As anyone who follows the IRC channel knows, there has been some healthy
discussion about what exactly we are trying to model with our serials
module. Opinion is starting to solidify around a certain direction, but
I wanted to invite others to please weigh in.

There are at least two distinct ways to approach the problem of serials.
I will label them as 'conservative' and 'progressive', and will attempt
to briefly characterize each approach and also list some corresponding
positives and negatives.

Conservative:
From a conservative perspective, serials management should primarily
simplify a unique set of daily tasks, that is, the receiving of journal
issues. This process can *trigger* cataloging and copy related events,
but it does not *control* them. When an issue is received, the holdings
record ideally gets updated, and circulation/copy information may or may
not be created depending on need. At that point serials module
involvement effectively *ends*. Any copies created are now managed as a
copy, and the MFHD record can be further edited by the cataloger.
Changes to the MFHD are not reflected in the serials interface, as the
serials information is now transactional history, not live data.
Similarly, changes to any created copies do not get reflected in the
serials interface; they are now simply item assets like anything else.
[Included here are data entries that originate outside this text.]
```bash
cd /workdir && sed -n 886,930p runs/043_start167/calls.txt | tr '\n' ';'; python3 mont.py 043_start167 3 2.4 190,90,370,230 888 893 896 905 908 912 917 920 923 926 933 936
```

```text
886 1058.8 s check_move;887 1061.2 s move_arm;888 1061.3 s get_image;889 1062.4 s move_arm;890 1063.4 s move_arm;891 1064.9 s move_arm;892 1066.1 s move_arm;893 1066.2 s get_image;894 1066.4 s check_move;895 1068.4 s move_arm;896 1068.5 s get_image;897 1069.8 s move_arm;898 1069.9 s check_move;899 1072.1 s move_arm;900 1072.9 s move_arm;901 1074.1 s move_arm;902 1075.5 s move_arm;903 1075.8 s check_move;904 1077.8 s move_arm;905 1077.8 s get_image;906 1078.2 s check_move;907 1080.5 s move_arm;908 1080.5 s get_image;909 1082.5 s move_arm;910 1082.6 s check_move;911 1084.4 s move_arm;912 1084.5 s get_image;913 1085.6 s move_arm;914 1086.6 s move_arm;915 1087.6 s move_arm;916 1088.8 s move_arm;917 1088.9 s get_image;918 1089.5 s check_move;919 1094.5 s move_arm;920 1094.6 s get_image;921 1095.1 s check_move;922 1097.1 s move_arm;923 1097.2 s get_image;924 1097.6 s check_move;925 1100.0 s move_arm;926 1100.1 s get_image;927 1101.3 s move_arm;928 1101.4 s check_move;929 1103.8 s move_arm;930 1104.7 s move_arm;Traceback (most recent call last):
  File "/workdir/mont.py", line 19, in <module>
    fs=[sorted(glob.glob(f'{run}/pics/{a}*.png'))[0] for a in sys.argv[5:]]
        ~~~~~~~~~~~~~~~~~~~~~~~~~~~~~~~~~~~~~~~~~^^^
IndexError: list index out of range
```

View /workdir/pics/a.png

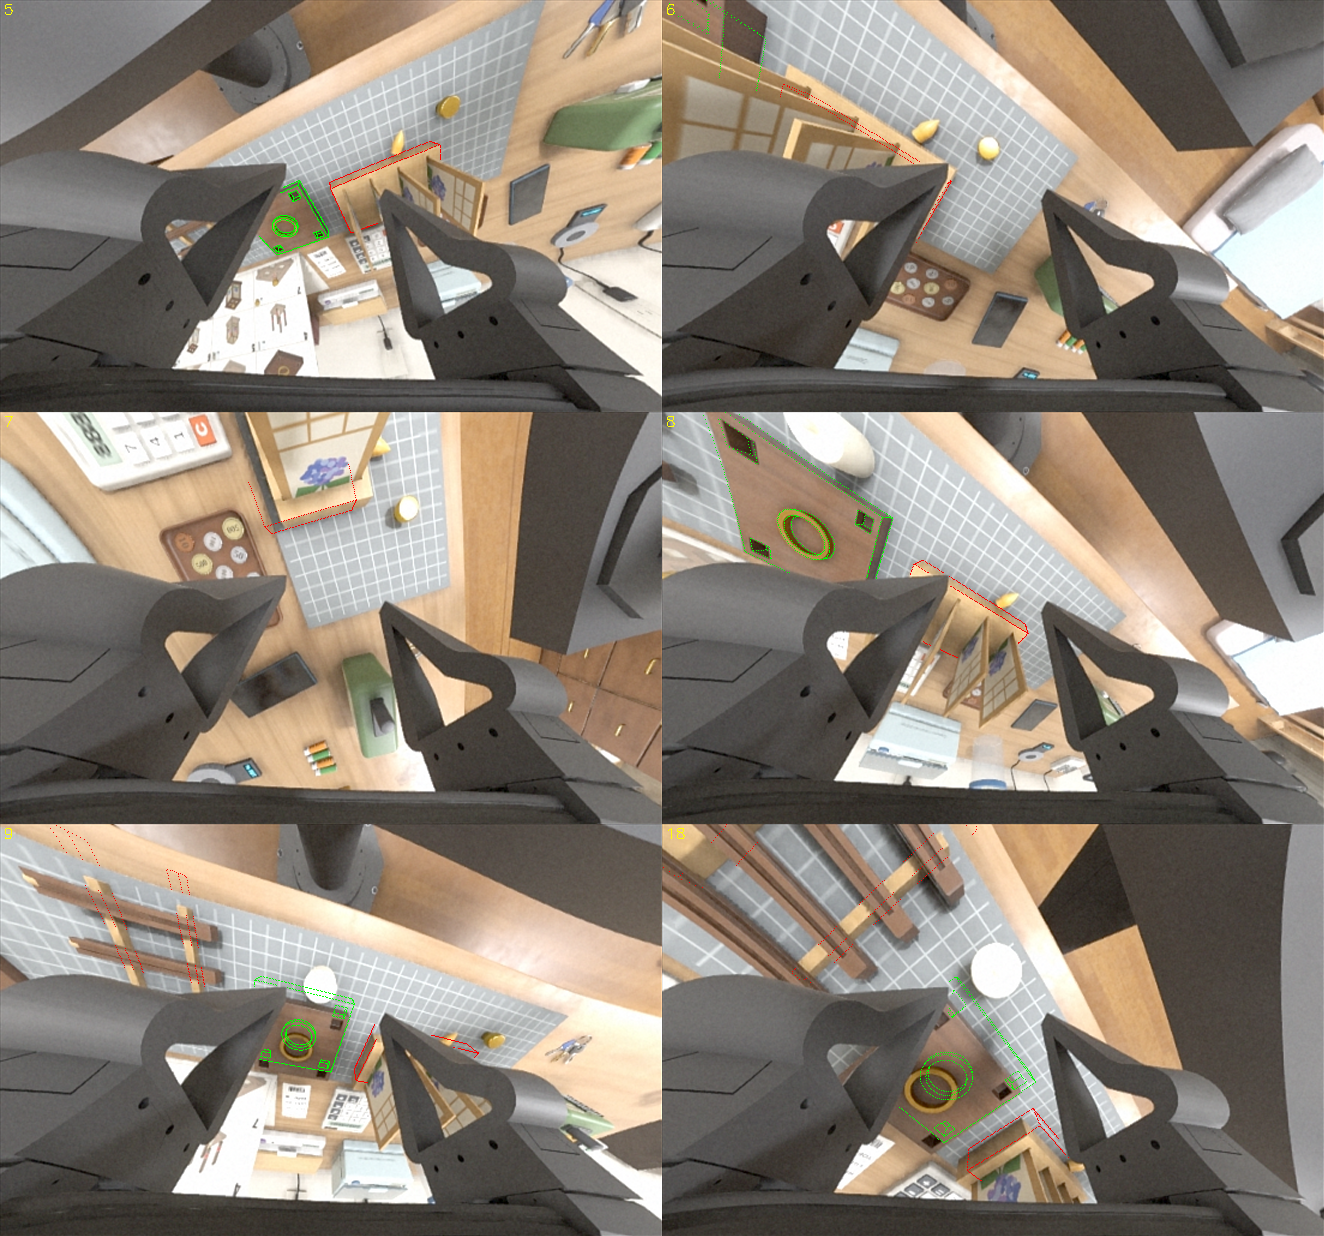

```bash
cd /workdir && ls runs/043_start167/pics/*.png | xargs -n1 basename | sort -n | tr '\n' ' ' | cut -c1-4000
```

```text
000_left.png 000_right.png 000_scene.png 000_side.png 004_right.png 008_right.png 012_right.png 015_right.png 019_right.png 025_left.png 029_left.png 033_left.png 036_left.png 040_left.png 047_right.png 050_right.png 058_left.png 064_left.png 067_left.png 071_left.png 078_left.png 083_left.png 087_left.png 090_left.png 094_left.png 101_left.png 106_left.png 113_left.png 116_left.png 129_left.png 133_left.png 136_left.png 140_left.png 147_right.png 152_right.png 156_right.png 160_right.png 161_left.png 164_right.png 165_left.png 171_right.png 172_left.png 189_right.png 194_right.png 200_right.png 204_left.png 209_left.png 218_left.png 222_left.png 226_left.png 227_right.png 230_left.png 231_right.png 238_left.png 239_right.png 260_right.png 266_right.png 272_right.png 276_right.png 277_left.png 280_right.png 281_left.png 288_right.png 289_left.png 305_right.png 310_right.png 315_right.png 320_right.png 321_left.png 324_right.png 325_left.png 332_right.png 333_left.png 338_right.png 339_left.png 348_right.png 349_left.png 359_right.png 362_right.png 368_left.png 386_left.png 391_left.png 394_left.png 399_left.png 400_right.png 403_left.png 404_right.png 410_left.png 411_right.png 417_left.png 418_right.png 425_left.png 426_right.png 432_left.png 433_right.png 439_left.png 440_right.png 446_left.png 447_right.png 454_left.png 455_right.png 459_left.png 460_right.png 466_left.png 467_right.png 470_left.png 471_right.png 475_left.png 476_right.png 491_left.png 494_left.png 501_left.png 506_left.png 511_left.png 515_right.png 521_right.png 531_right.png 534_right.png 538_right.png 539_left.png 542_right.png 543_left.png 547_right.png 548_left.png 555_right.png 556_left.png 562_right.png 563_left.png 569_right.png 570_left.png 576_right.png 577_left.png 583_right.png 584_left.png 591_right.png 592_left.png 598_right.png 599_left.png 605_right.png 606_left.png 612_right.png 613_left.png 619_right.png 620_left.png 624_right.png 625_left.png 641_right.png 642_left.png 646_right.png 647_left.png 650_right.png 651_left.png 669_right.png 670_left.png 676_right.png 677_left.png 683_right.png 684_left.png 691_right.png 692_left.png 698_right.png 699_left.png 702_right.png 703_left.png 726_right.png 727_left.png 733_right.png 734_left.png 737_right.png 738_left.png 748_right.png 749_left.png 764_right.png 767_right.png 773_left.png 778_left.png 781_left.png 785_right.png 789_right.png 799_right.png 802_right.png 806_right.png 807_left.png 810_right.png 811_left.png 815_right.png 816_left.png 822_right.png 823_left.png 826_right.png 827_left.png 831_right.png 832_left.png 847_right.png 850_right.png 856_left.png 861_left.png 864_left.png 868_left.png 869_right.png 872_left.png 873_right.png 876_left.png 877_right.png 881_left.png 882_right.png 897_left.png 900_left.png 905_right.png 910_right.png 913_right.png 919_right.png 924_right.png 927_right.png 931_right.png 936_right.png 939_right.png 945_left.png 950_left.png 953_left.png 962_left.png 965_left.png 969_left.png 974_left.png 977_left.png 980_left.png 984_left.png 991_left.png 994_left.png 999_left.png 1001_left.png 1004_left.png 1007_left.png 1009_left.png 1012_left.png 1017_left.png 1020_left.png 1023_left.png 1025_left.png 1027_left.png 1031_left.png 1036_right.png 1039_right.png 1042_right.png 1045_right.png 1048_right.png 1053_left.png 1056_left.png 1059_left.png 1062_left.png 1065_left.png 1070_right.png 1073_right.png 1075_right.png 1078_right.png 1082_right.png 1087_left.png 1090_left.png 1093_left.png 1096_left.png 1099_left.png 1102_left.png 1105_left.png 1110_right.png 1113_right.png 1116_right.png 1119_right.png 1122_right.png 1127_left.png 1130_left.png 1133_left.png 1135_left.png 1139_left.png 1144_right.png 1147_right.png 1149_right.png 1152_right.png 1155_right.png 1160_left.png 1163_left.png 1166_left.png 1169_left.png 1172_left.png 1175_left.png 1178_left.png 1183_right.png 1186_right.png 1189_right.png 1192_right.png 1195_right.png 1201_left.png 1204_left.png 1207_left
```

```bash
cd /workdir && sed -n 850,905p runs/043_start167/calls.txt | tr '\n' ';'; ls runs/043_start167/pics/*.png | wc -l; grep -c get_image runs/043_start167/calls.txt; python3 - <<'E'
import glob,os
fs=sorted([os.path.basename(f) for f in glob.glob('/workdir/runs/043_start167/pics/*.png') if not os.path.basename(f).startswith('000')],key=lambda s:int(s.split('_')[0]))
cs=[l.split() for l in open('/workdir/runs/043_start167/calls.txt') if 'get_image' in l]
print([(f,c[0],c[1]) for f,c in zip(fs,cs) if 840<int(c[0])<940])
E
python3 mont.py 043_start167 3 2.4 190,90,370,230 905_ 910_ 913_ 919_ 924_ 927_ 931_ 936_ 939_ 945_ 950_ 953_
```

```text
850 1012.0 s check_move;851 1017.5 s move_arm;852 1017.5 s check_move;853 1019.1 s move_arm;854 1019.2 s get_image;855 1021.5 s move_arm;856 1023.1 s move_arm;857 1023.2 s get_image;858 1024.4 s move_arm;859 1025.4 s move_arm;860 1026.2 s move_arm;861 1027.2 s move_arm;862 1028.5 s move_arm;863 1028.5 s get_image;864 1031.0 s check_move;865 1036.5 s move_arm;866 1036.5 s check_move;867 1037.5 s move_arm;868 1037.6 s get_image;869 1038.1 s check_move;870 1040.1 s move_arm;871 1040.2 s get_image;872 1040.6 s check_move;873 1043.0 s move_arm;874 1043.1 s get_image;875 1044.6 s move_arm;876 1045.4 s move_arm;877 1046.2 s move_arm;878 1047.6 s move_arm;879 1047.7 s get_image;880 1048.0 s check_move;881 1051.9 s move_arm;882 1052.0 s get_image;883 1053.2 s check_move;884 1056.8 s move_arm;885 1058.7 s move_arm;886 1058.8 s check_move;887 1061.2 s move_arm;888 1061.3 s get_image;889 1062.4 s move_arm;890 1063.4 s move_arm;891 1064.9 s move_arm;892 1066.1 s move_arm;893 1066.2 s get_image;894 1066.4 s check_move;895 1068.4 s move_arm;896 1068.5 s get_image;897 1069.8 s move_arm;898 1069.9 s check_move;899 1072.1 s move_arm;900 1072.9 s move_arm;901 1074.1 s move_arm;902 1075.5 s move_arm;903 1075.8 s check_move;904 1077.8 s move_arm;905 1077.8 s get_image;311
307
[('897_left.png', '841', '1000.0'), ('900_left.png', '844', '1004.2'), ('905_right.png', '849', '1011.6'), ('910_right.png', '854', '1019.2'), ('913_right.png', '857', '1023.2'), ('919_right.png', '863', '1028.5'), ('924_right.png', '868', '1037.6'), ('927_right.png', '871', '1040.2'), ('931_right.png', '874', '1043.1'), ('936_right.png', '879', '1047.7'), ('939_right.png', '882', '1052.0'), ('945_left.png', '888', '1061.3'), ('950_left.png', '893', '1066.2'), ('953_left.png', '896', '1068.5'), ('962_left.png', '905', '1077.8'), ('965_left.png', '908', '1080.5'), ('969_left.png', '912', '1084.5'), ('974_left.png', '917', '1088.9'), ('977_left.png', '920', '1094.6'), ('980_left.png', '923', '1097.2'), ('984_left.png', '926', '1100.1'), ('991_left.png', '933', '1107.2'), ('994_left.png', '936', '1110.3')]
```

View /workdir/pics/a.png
Pros: simpler integration of current holdings information, easier
separation of responsibilities, more likely to support unusual
situations by allowing for 'manual' changes to the holding records and
items, libraries can start manually and seamlessly add automation later,
development can happen incrementally
Cons: serial issue 'lifetime' not tracked comprehensively, partial
automation mixed with manual changes will not be 100% coherent


Progressive:
A progressive approach says that serial issues should be tracked
end-to-end (from prediction, to live item, to possible discard) in one
interface. Holdings are computed based on current database entries only,
directly reflecting the state of the system (manual editing of 85x/86x
MFHD pairs will no longer be permitted). Physical issues rather than
workflow events are treated as primary, and are dealt with at a 1-to-1
level.

Pros: data is kept consistent (events, items, and holdings information
are directly linked), management practices will be more predictable
across different institutions
Cons: Limited ability to work around system limitations (and therefore a
greater need for comprehensive development), migration of current
holdings data will be somewhat more intensive, limited options for
piecemeal implementation, possible alienation of MFHD adherents


Recent serials development has been primarily conservative, but that
seems likely to change very soon. We are not making these decisions
lightly, as we will certainly take some short-term losses. What we hope
for will be long-term gain, as it will be simpler to add flexibility to
a base of consistency rather than the other way around. Whether we can
ever add enough flexibility to our rigid base to make a truly
comprehensive system is the unknown risk we will be taking.

Please let us know if you have any perspective to add. Are visible,
editable MFHD records truly necessary, or should holding statements
directly reflect the underlying data? Should serial assets be directly
or loosely tied to the serial management data? Are there any major
considerations we are simply missing entirely?